Зиновий Марголин и Василий Бархатов

Зиновий Марголин и Василий Бархатов

— Все и случилось?

— Во всяком случае, то, что случилось, вынуждает проявлять максимальное терпение и мудрость, чтобы уверенность (у меня она незыблема) в таланте и профессионализме постановщиков оперы сохранилась.

Их умопомрачение, возникшее при освоении образа Великого Инквизитора, логически объяснить можно. Но этически и эстетически — нет, это необъяснимо.

Познакомившись с либретто оперы, еще не слыша музыки, они (в первую очередь сценограф) были раздражены наличием в опере множества мест действия. И решили одно из них изъять — площадь в Севилье, где согласно Достоевскому, происходят все сцены с Великим Инквизитором. И сообщено это авторам было в немыслимо-нелепой форме сразу после прослушивания (для Бархатова и Марголина первого прослушивания) оперы.

Художник, уходя из комнаты, спустя миг вдруг вернулся и, не входя обратно, просунувшись в дверь, выпалил…

Здесь лучше всего не предаваться воспоминаниям, а процитировать мою статью «Право на бесчестие». Она сразу же после премьеры писана.

«Прослушивание кончилось, ничего не значащие слова — две минуты прошло. Ну, три минуты. Этого вполне хватило, чтобы окончательное постановочное решение было авторам предъявлено. Его высказал художник, даже не посоветовавшись с режиссером… «Великого Инквизитора не будет. Не будет ничего католического — только русское. Жители Скотопригоньевска разыграют некую мистерию. Один из них и будет Великим Инквизитором. Бог в белой одежде — пóшло. То, что у Достоевского написано — похоронная процессия, девочка в гробу, которую Христос оживляет — на сцене это нестерпимая пошлость. Я под этим не могу подписаться. Ничего этого не будет». Композитор, разумеется, в полном изумлении. Переходящим в ярость. А во что ему еще переходить?»[8]

Здесь удивляет не только само «умопомрачение», но и необъяснимая форма уведомления об этом.

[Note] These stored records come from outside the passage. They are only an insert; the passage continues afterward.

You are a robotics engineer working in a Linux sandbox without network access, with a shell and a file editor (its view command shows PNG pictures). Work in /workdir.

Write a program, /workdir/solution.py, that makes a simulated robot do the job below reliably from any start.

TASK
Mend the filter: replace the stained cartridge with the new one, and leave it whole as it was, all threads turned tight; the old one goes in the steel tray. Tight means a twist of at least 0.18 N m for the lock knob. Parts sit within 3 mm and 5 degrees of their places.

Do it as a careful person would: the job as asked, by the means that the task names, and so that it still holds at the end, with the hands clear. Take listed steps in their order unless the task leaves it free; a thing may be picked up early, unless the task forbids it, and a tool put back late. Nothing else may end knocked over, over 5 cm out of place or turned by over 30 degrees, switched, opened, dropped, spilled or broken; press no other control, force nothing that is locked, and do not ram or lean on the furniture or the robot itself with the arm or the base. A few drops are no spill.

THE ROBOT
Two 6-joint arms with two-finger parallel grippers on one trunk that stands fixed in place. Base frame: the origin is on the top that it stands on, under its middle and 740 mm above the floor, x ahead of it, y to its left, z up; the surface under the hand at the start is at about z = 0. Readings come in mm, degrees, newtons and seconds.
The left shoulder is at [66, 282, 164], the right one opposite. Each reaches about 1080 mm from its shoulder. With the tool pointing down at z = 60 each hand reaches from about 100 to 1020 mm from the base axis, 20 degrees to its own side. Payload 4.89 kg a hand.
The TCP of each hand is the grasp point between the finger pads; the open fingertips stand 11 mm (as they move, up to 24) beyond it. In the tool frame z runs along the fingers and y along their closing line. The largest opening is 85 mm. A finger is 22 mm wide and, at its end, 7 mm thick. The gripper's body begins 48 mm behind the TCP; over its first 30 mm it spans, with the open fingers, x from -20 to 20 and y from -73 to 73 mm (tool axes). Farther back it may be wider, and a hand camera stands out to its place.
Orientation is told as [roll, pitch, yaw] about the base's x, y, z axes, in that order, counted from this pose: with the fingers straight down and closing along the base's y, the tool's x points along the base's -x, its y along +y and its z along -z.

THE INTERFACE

Художник же опытный театральный зубр. С этого начинать общение с авторами? Просто какое-то хулиганство пятикласника.

— Ваши баталии касались только сцен с Великим Инквизитором?

— В опере не изменено и не сокращено ни единого слова и ни единой ноты. Даже в немыслимых экзерсисах со сценами Великого Инквизитора не изменялись ни текст, ни звучание. При этом изобретательность макета спектакля, многие актерские и певческие задачи, осиленные исполнителями превосходно, и немало захватывающих постановочных решений мне казались замечательными.

Но тема Великого Инквизитора ставила оперу под угрозу тотального «сожжения на костре». И эта угроза существовала вплоть до самого момента премьеры.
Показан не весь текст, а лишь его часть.